El silencio de la pandemia
El refugio es una zona visitada por turistas de todo el Valle de Aburrá. Su clima, entre el cálido sol y corrientes de aire fresco, es un imán para los citadinos. La pandemía regresó el silencio perdido al ecosistema.
814
hectáreas del refugio pertenecen a la Alcaldía de Medellín.
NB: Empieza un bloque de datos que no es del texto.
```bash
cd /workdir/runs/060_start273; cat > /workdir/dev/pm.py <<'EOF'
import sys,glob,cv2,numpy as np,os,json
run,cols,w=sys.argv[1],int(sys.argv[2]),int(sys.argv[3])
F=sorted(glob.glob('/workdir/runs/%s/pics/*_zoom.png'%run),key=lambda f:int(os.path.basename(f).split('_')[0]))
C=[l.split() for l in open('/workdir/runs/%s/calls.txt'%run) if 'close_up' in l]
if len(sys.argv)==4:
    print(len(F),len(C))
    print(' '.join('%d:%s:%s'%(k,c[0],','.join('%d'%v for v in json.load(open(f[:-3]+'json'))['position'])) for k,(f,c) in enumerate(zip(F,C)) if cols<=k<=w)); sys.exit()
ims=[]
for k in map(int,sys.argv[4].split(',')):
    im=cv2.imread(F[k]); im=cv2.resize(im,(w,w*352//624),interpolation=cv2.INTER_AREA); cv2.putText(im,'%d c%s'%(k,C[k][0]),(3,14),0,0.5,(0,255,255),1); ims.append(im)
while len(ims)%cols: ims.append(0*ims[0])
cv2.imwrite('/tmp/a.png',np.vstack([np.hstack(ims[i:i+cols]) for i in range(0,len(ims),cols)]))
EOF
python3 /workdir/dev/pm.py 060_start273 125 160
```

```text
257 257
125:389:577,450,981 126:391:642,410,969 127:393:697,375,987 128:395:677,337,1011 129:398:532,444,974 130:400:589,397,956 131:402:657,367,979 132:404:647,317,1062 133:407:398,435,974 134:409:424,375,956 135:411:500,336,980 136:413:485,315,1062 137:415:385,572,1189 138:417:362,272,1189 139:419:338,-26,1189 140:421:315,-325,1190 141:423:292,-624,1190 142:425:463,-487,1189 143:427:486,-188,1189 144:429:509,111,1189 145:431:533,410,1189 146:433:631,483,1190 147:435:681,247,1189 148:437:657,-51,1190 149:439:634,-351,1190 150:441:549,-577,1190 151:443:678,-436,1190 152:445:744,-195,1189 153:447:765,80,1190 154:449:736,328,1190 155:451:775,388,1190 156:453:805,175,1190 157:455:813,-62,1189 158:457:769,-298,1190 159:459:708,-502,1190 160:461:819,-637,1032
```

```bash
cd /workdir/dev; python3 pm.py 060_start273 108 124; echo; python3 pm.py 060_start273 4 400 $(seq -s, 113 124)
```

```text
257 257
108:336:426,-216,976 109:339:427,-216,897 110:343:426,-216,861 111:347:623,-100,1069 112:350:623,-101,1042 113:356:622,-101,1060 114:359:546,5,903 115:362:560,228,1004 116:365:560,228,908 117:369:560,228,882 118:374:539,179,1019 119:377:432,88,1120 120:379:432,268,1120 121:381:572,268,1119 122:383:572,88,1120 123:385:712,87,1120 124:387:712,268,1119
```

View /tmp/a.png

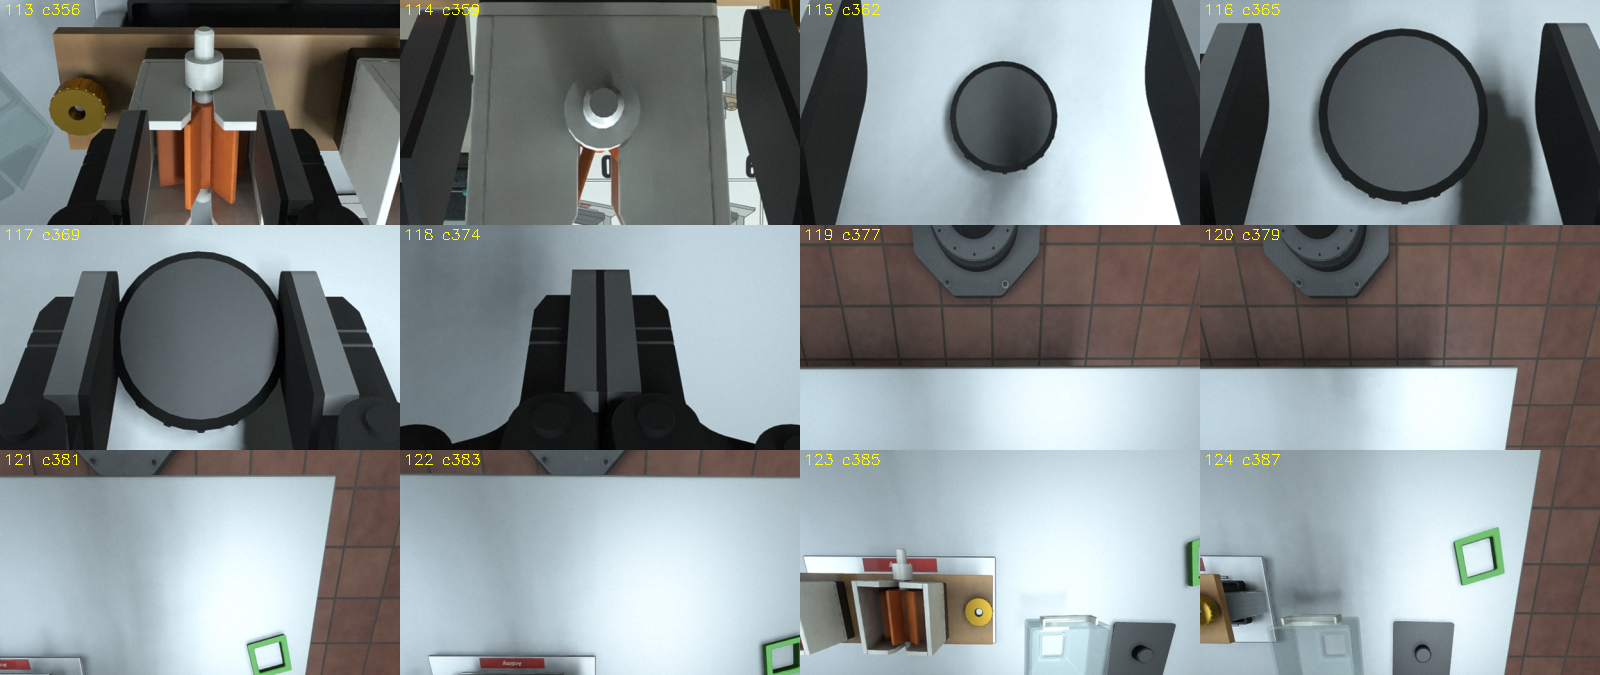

“Fue mucho más común encontrar fauna en lugares a los que antes no se atrevían a salir”, reconoce Molina. Su ave favorita es un águila rapaz que vio por primera vez en San Miguel en 2016. Un año después vio a una segunda, lo que le permitió comprender que lo más probable es que una familia anidara en estas tierras.
“Estos hallazgos son el resultado de las labores de protección y conservación, con las cuales garantizamos condiciones ideales para la fauna y flora que allí habita”, explica Diana María Velilla, secretaria de M. Ambiente de Medellín.
El San Miguel no es el único refugio que muestra señales esperanzadoras. Otros como El Volador o Nutibara también han regalado avistamientos únicos. “Estas especies son indispensables para la renovación vegetal a través de la polinización y la dispersión de semillas” explica Velilla.
Solo en el San Miguel se alberga y aporta en un 16% a la biodiversidad del país según investigaciones realizadas entre 1999 y 2000. En 2020 el refugio siguió deteniendo el tiempo, los minutos en los que Felipe y Daniel sostienen la respiración a la espera de confirmar la revelación. 22 veces miraron al cielo este año y hallaron un milagro.